Biennial post

Heresy Corner is two years old today. In blog years, that's at least forty. If a week is a long time in politics, two years is a lifetime in blogging. At least, it feels like that. Bloggers who were well known when I started have departed the scene, or vanished from trace, while new arrivals have continued to raise the bar. Some - NightJack is the obvious example - have appeared on the scene, shone briefly like a rocket, and then departed. In comparison, the Heresiarch has been plodding in a generally upward direction, occasionally managing to get noticed for something or other. There's a definite Red Queen effect in blogging; in some ways I'm pleased to have made any progress at all.

This blog strives to present a varied diet, from in depth analysis to the offbeat and frankly weird. I had no idea, when I began this site, that I would be on the trail of allegedly married twins, Max Mosley's spanking partners or a schismatic Catholic bishop whose views about women wearing trousers are almost as troubling as his disbelief in Nazi gas chambers. Still less that a recurring character would be a hitherto obscure libel judge. Nevertheless, it's possible after more than seven hundred separate posts to conduct some sort of meta-analysis.

In terms of British politics, if there's a theme, it is the paradox of a collapsing government engaged in an unprecedented power grab. As the Brown administration has imploded, with ministers despised as never before and Parliament itself held in widespread contempt, the arrogation of power to organs of the state - often unelected and unaccountable quangos - the construction of databases and official interference in what used to be thought of as purely private affairs has grown as fast as the national debt. It's as though they are determined to make the country uninhabitable before they are finally forced out. I'm sometimes put in mind of a phrase from the Book of Revelation, that the Devil is filled with great fury, knowing his time is short.

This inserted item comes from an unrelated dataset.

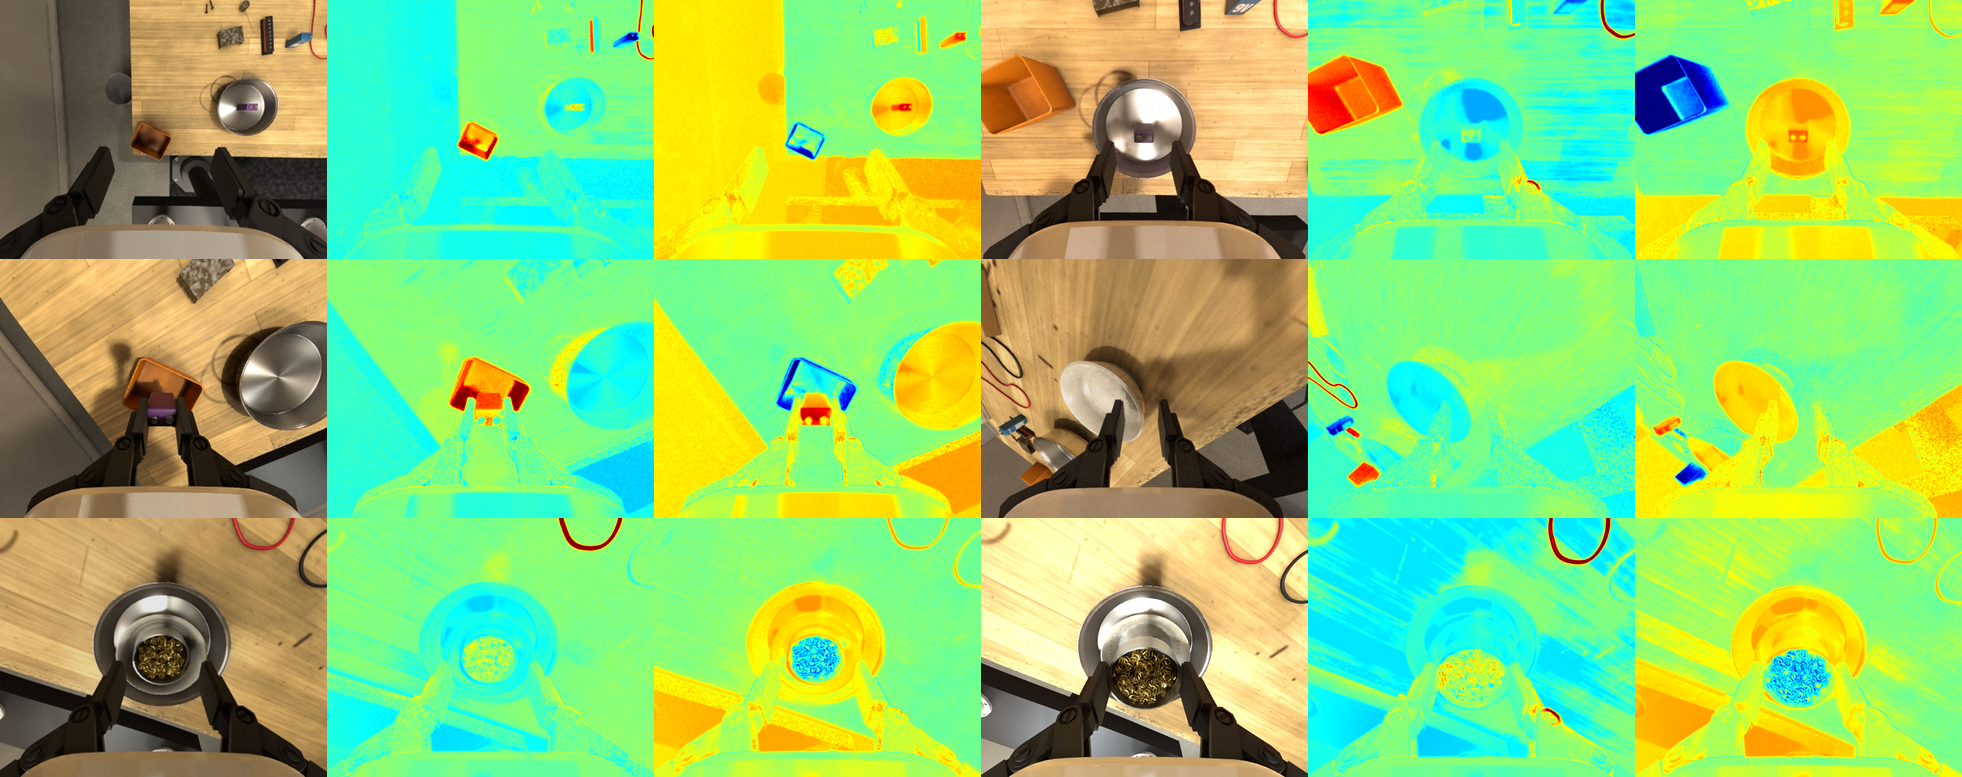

Matthew Parris writes today, apropos the Independent Safeguarding Authority, that "only two sane responses are possible ...One is rage, and the other despair. I incline to despair." I feel that way about a lot of things - though it's less despair, perhaps, than a numbing sense of impotence. The world - let's be quite frank about this - is run by people who give every indication of being certifiably insane. By which I mean that they have lost all contact with reality. The ISA system is a good example. Spending nigh-on £200 million to set up a mega database to monitor eleven million people, many of whom already have criminal records checks and those who don't are unlikely to need them, is not a rational response to the problem of child abuse. It will not protect a single child who isn't protected already, and by disincentivising voluntary work and many forms of natural human interaction will damage far more. If there is £200 million going spare to improve child protection (which, in the present fiscal climate, I rather doubt) then it could be spent much better and more effectively by targeting those children who are actually at risk.

Anyone who thinks rationally about the problem must be aware of this. Either the ISA has some ulterior purpose of cunning malignity, or (more likely I think) it is the result of a system that is no longer under human control. Creatures with brains and the semblance of humanity devised it, are implementing it, turn up on current affairs programmes to explain the need for it, will co-operate with it, promote it and make a living working for it (1,450 jobs will be created, estimates the Telegraph, in a Labour marginal): but they are serving the purposes of institutional insanity. A generation ago, a government embarked upon a crazy scheme known as the Poll Tax. It took riots in central London, and the toppling of one of the Twentieth Century's most dominant prime ministers, to exorcise the madness. In the dying days of New Labour, an idea at least as deluded as the Poll Tax seems to come along almost every week. And people shrug.

It's hardly surprising, given this state of affairs, that this blog has heavily featured sceptical features on DNA databases, ID cards, terrorism panics and nanny state campaigns against such pseudo-problems as obesity. But I never wanted Heresy Corner to be just another repository of dissident despondency or rage. During the past biennium I've taken pot shots at other hypes and absurdities from the Turin Shroud to David Icke-style conspiracy theory, analysed the religious archetypes of Doctor Who, complained to the Advertising Standards Authority about Clifford Longley's complaint about the Atheist Bus Advert, become unhealthily obsessed with Sarah Palin, tried to persuade Simon Singh to bow down before Mr Justice Eady and Inayat Bunglawala that necrophilia is a valid lifestyle option. I've been proud to feature guest contributions from several engaging and erudite writers, including fantasy fiction guru Valdemar, Goth priest Fr James Rattue and CIF exile Frank Fisher. And I've enjoyed, and learned from, many of your comments.

Some ambitions remain. It would be nice to be noticed by Iain Dale occasionally, and even nicer to get a gig on Comment is Facile (I've asked, but to no avail; I probably scotched my chances when I spoke up for Woolly). A publishing deal remains, I fear, a distant prospect (though if anyone knows a good agent...). For the time being, though, you, dear reader, remain privileged initiates in a smallish cult of the independent-minded and the discerning. I thank you all.

And if you haven't yet introduced yourself, please don't be shy.